'Deze biografie is geschreven met schroom'. Met die woorden begint neerlandica Maaike Meijer haar biografie over M. Vasalis, omdat ze zich afvraagt of de dichteres - die de publiciteit schuwde en haar privéleven zorgvuldig beschermde - een biografie op prijs had gesteld. In het voorwoord geeft Meijer aan dat ze tijdens het schrijven van de biografie vaak het gevoel heeft gehad in 'overtreding' te zijn. 'Het was een keuze between the devil and the deep sea.'
Vasalis liet persoonlijke brieven en ongepubliceerd werk in rook opgaan, maar ze bewaarde ook documenten, met zorg geselecteerd, die voor een biograaf van waarde zijn. 'Als Vasalis echt nimmer een biografie had gewild zou ze alles rigoureus hebben weggegooid,' stelt Meijer.
Dankzij de medewerking van de erven werden er in de biografie gedichten en prozaschetsen opgenomen die Vasalis bij leven niet openbaar wilde maken. Ze waren niet af, ze werden te licht bevonden of ze waren te persoonlijk. Toch zijn ze nu gepubliceerd.
Als een dichter of schrijver bewust heeft gekozen om werk niet te publiceren, waarom gebeurt dat dan toch vaak postuum? Zelfs als de auteur expliciet heeft aangegeven dat niet te willen? Waarom wordt deze wens bijna altijd genegeerd?

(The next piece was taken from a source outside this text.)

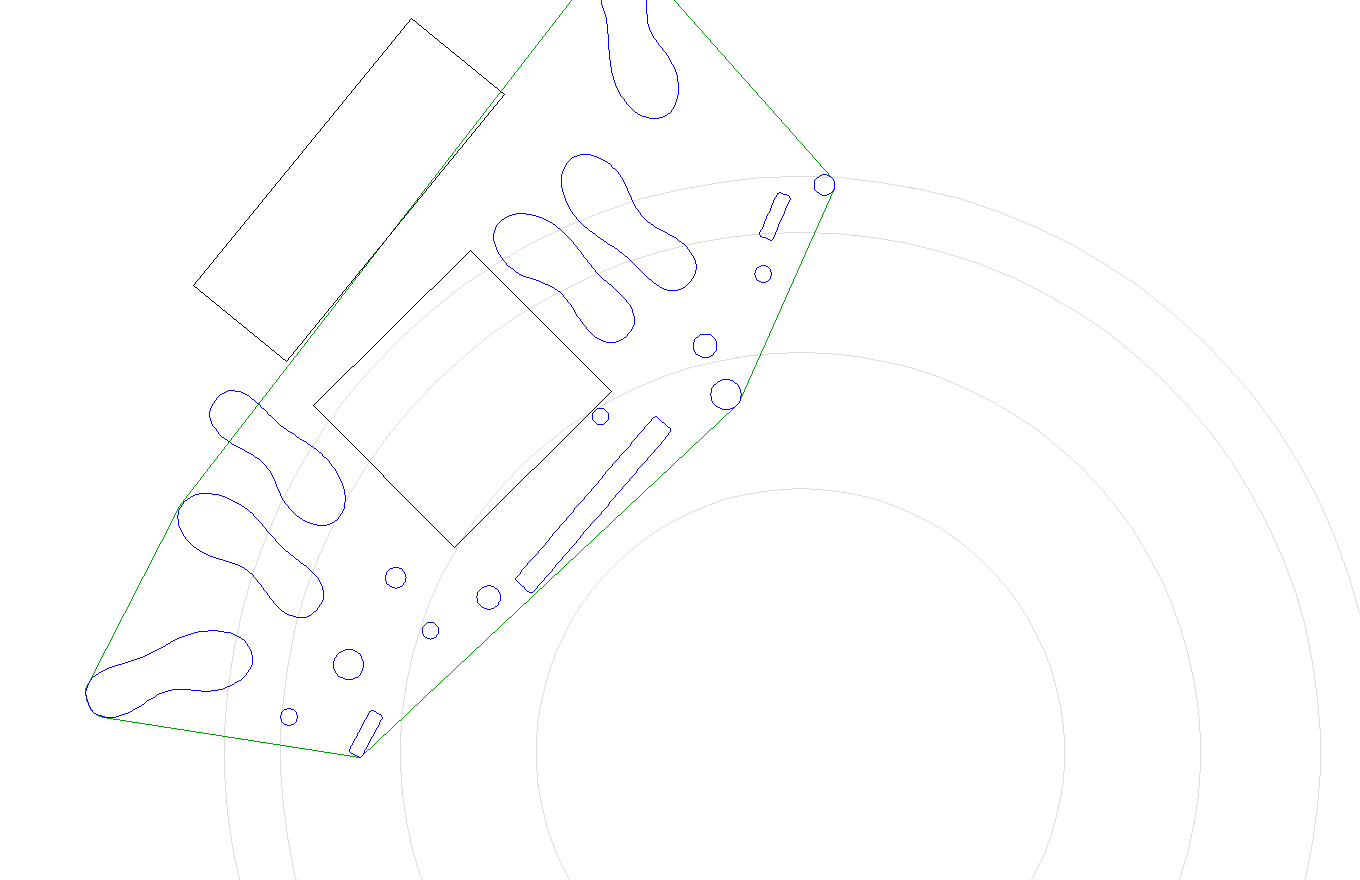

Gisteren publiceerde The New Yorker een essay van de Amerikaanse schrijfster Roxana Robinson waarin ze uiteenzet in hoeverre het al dan niet verantwoord is om na de dood het recht van eigendom en privacy te schenden. 'Restricted material is a glowing cache of treasure: scholars will seek it out,' stelt Robinson. De wetenschap zal de onderste steen boven krijgen. Het zit in onze aard om ontdekkingen en onthullingen te willen doen. Volgens Robinson, die zelf een biografie schreef over de Amerikaanse kunstschilder Georgia O'Keeffe (1887-1986), en wier voorbehoud van publicatie eveneens in de wind werd geslagen, is er maar één manier om het auteursrecht voor eeuwig te beschermen: de fik erin. Of moderner gezegd: de geheugenkaart wissen.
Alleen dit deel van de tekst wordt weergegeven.